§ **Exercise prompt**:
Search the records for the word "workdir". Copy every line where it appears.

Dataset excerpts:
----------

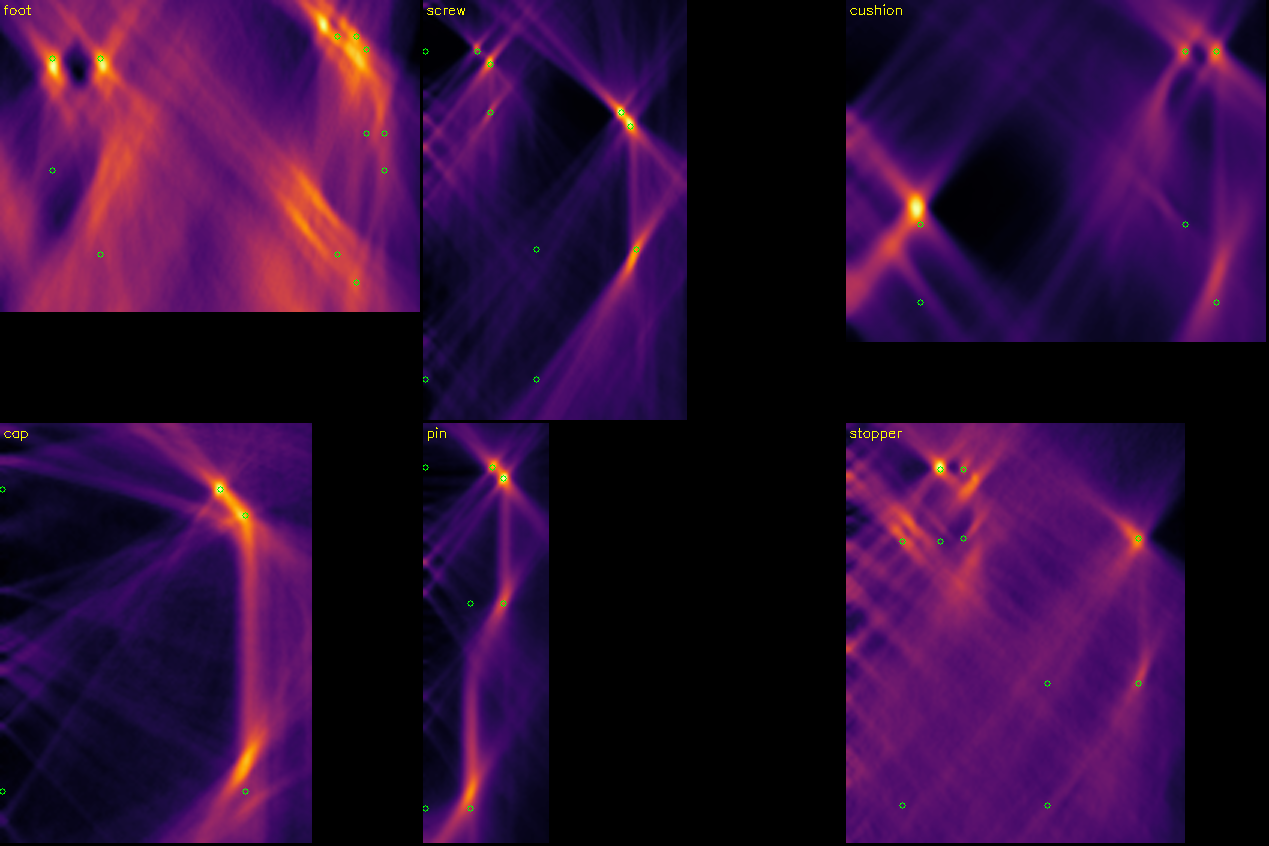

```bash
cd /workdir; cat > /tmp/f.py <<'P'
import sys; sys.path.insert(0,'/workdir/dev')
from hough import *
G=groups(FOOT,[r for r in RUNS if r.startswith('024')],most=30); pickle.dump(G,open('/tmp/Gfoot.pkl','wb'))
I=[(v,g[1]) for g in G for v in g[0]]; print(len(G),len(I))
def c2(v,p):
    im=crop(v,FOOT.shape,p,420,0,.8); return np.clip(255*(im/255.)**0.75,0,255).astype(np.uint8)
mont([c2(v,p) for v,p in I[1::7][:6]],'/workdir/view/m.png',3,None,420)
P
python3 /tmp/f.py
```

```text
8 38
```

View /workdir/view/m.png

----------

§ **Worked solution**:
cd /workdir; cat > /tmp/f.py <<'P'
import sys; sys.path.insert(0,'/workdir/dev')
mont([c2(v,p) for v,p in I[1::7][:6]],'/workdir/view/m.png',3,None,420)
View /workdir/view/m.png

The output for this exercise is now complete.